No laboratório sensorial, além da prova de produto, são utilizadas duas técnicas: o Face Reader, um equipamento que analisa as expressões faciais dos provadores ao experimentarem ou observarem produtos; e o Face Reader Eye Tracker, que, através de uns óculos de infravermelhos colocados no consumidor, recolhem informações sobre quais são as partes do produto / embalagem onde os clientes dedicam mais atenção.

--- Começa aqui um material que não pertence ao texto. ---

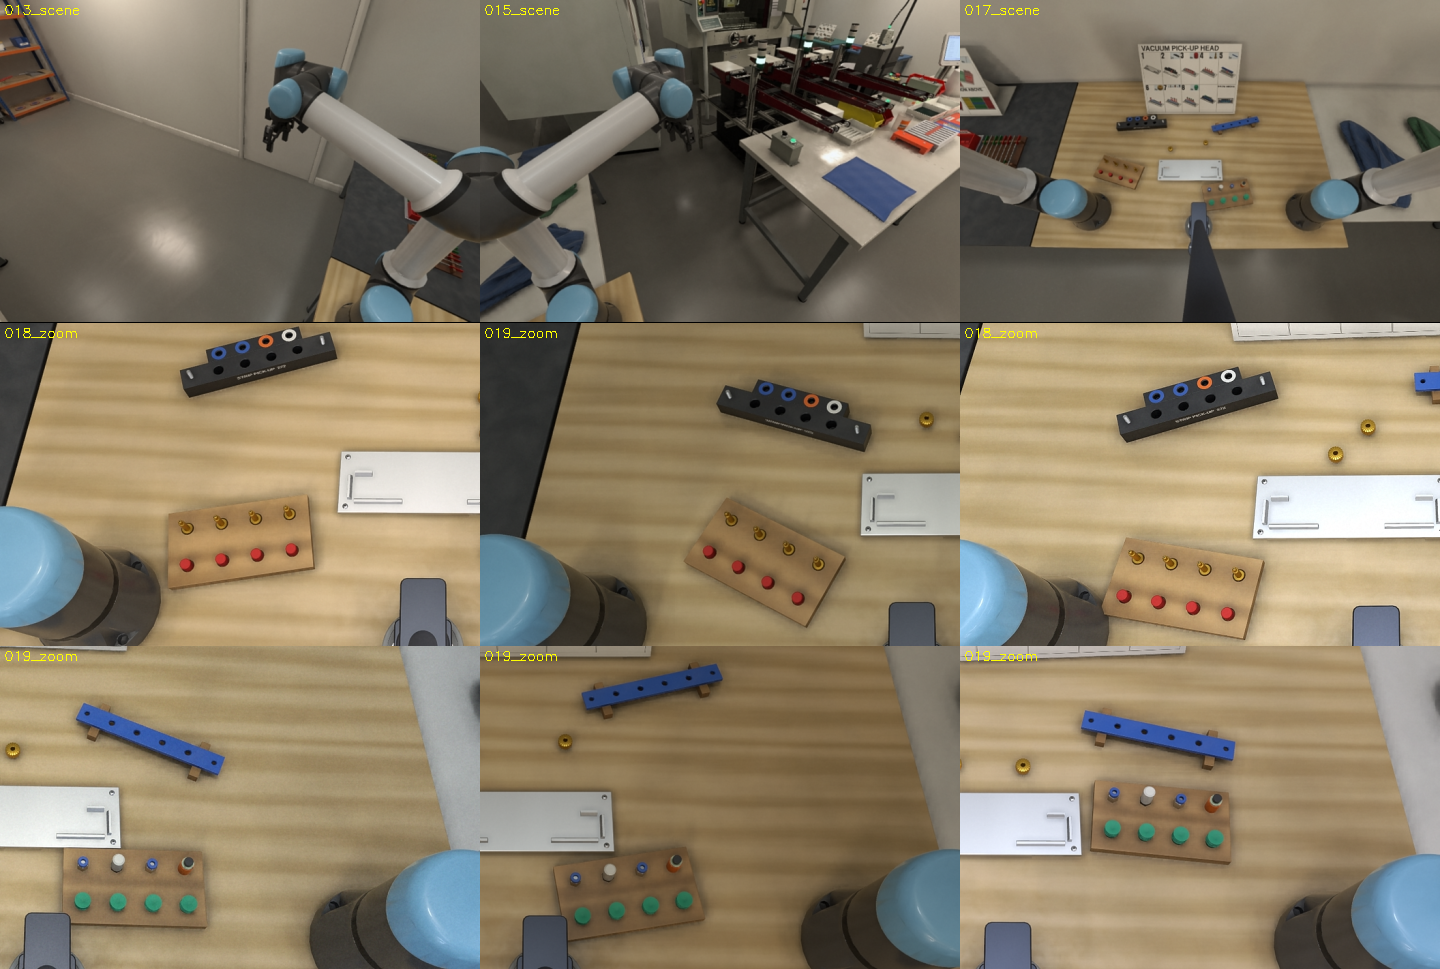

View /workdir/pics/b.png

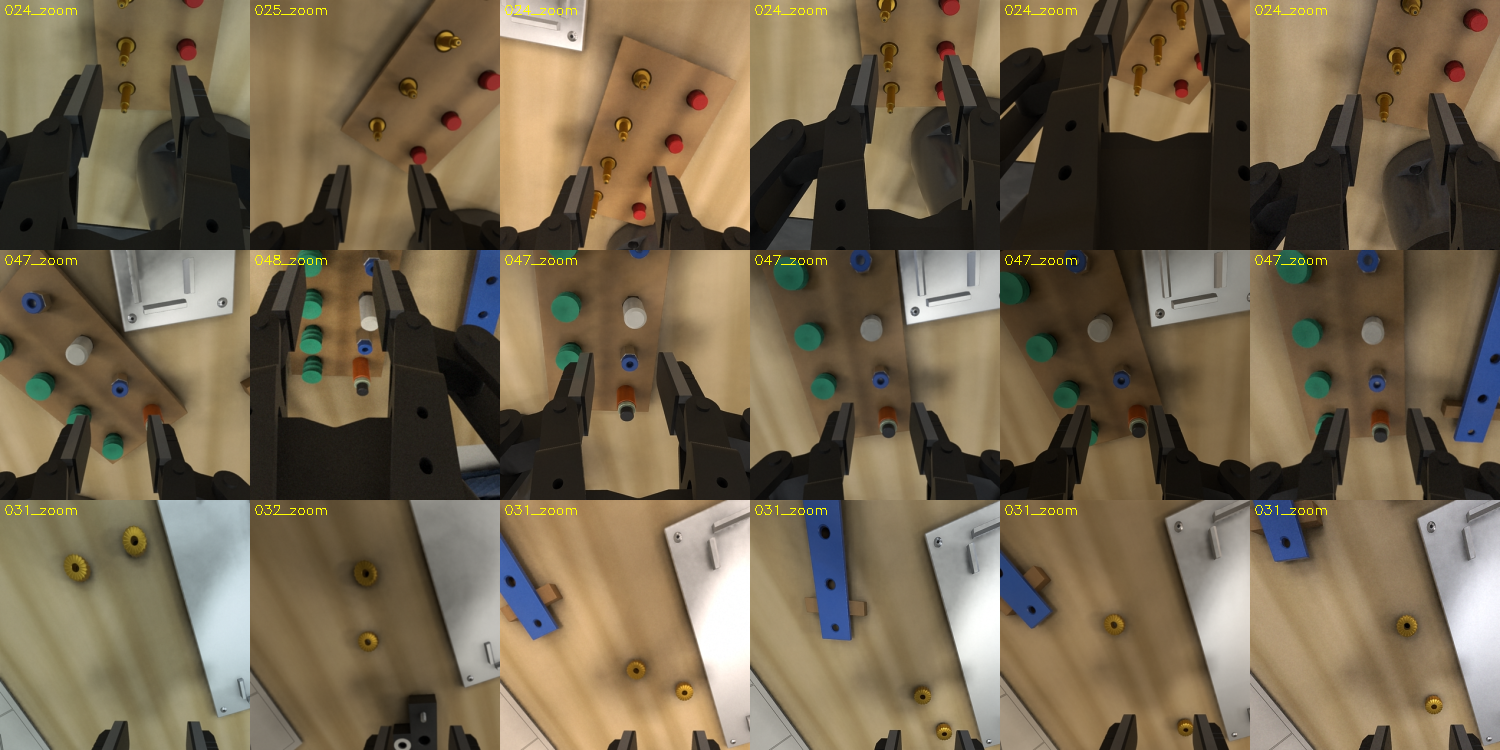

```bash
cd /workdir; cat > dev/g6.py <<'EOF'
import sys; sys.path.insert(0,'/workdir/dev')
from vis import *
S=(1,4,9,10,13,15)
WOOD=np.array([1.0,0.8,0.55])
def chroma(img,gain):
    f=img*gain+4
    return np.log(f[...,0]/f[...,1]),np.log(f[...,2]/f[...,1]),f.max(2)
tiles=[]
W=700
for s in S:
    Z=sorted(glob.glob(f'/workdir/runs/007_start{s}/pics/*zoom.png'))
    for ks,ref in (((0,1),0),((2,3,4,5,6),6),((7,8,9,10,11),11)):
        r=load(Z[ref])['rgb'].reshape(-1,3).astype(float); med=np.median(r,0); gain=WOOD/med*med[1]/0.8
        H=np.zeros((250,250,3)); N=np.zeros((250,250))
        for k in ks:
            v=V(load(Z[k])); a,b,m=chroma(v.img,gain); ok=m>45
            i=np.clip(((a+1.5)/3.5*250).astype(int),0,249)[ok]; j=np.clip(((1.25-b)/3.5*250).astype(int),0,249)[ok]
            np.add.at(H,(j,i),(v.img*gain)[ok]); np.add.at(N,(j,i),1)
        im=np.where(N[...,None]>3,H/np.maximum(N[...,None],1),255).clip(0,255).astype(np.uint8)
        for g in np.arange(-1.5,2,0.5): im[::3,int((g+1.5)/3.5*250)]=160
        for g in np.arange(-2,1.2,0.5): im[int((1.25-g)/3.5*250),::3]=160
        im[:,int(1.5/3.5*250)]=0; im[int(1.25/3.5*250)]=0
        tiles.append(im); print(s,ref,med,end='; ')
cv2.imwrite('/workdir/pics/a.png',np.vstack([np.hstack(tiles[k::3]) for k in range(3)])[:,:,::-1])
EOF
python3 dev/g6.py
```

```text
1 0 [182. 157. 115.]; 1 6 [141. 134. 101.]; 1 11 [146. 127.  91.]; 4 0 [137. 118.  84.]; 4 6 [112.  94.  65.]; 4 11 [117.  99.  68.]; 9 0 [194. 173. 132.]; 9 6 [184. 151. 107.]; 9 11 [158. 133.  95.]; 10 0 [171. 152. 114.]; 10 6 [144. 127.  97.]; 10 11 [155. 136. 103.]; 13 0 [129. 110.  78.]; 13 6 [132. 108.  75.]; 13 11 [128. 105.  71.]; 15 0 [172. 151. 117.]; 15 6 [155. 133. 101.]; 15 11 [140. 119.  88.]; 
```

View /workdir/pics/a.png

Já no caso dos testes feitos em casa, o cliente “vem ao centro buscar as amostras dos produtos que vai testar”, leva um protocolo que tem que seguir e depois atribui na plataforma a sua avaliação, também numa escala de 1 a 8, explica ainda a responsável. Ao ECO, a diretora comercial da marca própria da MC adianta ainda que, no espaço de um mês, dois mil clientes inscreveram-se para participar nas mais diversas tipologias e que estes serão remunerados “preferencialmente através do cartão Continente”.

“Os valores estão mencionados no formulário de inscrição e são revistos consoante as diferentes tipologias, porque uma coisa é fazer uma entrevista individual de meia hora, outra coisa é vir provar produtos, que se calhar faz em 10 minutos, outra coisa é fazer um focus group que demora quatro horas ou um shop alone, em que se está a ver como o cliente em loja circula”, conclui, sem adiantar, porém, os valores em causa.

Há quem desconfie das “marcas brancas”

Apesar de as marcas próprias estarem a ganhar terreno, há quem ainda seja mais desconfiado. “Normalmente não compro marcas brancas. Pode haver normalmente uma ou outra coisa, mas normalmente não. Estou habituada às outras“, afirma Alice Lourenço. “Em termos de qualidade acho que não é a mesma coisa”, atira ainda outro cliente. Já Sandra admite que “há certas marcas” de fabricante a que é “muito fiel”, mas no que toca a produtos de higiene, como fraldas, diz não ter outra opção do que optar pela marca de distribuição. “Aí sou mesmo obrigada a comprar marca própria porque as outras são insuportáveis”, conclui.